Оглядевшись по сторонам, Оливия, прижав посылку к груди, стрелой помчалась в свою гримёрную и, захлопнув за собой дверь, принялась тут же срывать бечёвку и обёрточную бумагу.
Под бумагой обнаружилась картонная коробка, на крышке которой тонким грифельным карандашом было начертано «Люсиль Бирнбаум, театр «Эксельсиор» на Гроув-Лейн, 14, осм. 03/12/1935, опись № 76564», и у Оливии часто-часто забилось сердце.
Она сняла крышку и отложила её в сторону. Первое, что бросилось в глаза – небрежно уложенное гимнастическое трико из мягкой серой шерсти. Оливия догадалась, что в коробке не что иное, как те вещи, в которых обнаружили Люсиль Бирнбаум на месте её гибели, и долго не могла заставить себя их коснуться, но любопытство пересилило прочие чувства.

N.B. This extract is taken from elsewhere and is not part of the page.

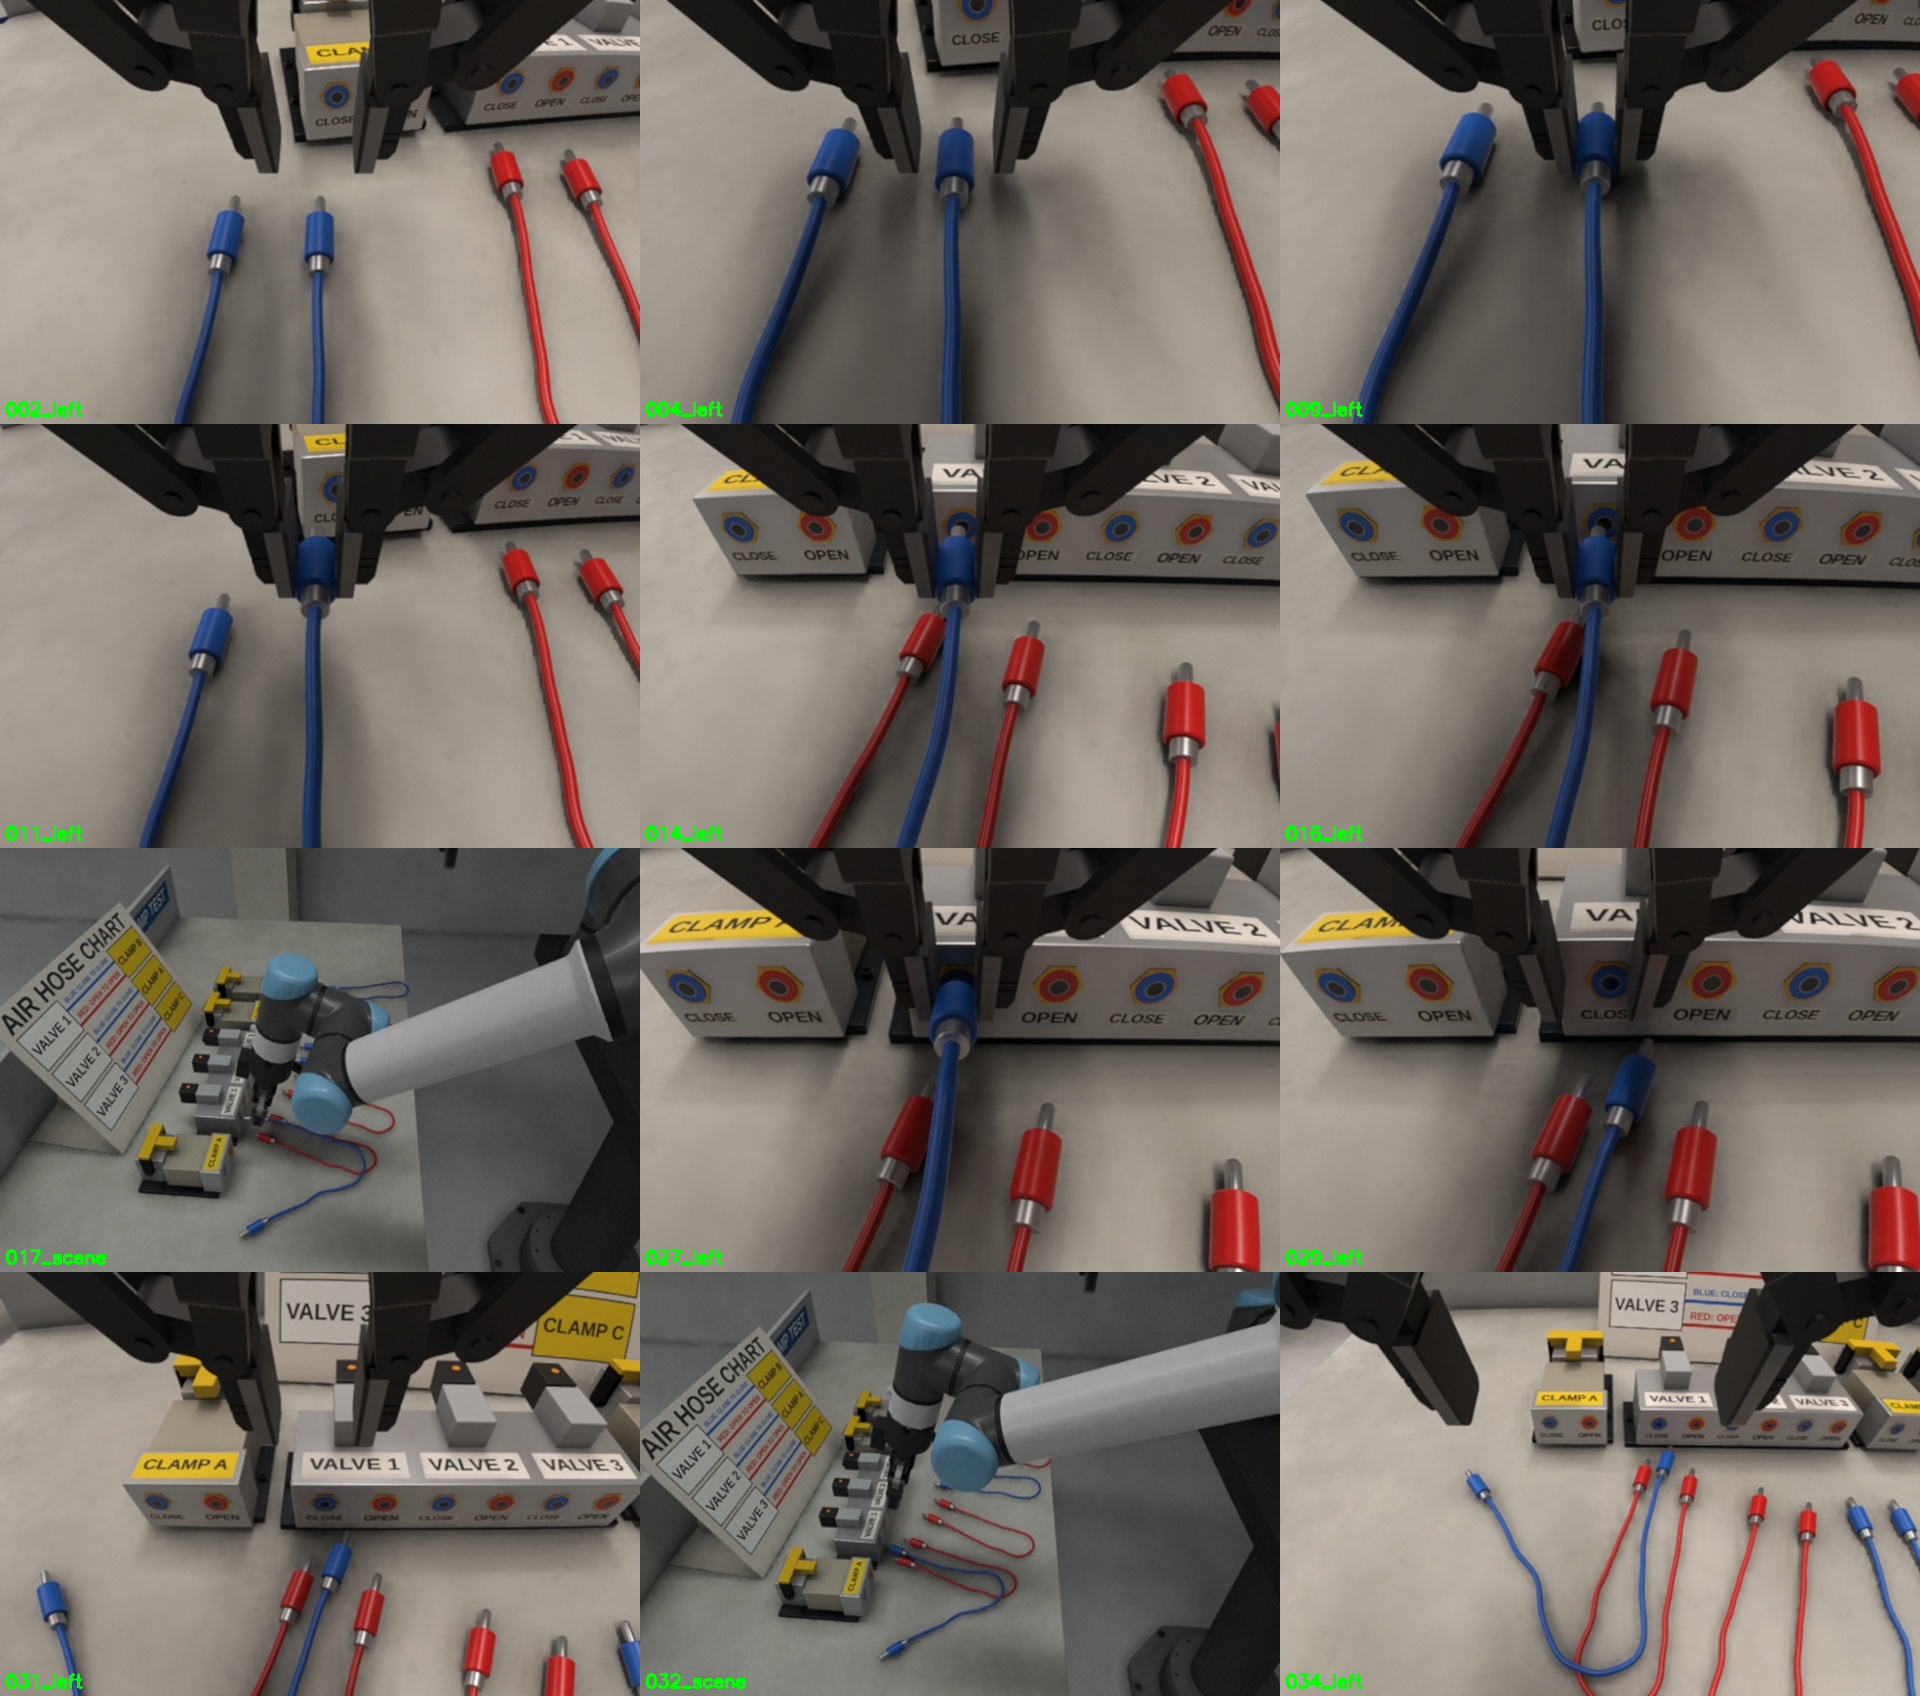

Трико, казалось, хранило тепло чужого тела, такой мягкой и шелковистой была материя. В рукав кто-то засунул стыдливо свёрнутое в рулончик кружевное нижнее бельё, и тут уж Оливия уступила себе и скорей вернула его туда, где и обнаружила. Ещё в коробке обнаружилась пара туго зашнурованных танцевальных туфель, и в одной из них что-то мягко перекатывалось. Запустив руку внутрь, Оливия вытащила бумажный фунтик, в котором лежали золотые серьги, кольцо с крупным рубином и искусно сработанный кулон из искристого зеленоватого камня на шёлковом шнурке.
Она ещё раз внимательно осмотрела вещи погибшей. В них не было ничего особенного кроме того, что они принадлежали женщине, которой больше не было в живых. Ни дорогое гимнастическое трико, ни танцевальные туфли из мягкой телячьей кожи, ни украшения ей больше не понадобятся, и Оливии стало грустно, как бывает, когда получаешь напоминание о том, что всё в этом мире конечно, и никто не избежит последнего путешествия.
Она взяла одну туфельку, повертела в руках. Тот, кто раздевал Люсиль в последний раз, не удосужился даже расшнуровать обувь перед тем, как снять её, и тонкая кожа разошлась по шву от грубого рывка. Оливия заглянула внутрь, но там ничего больше не было.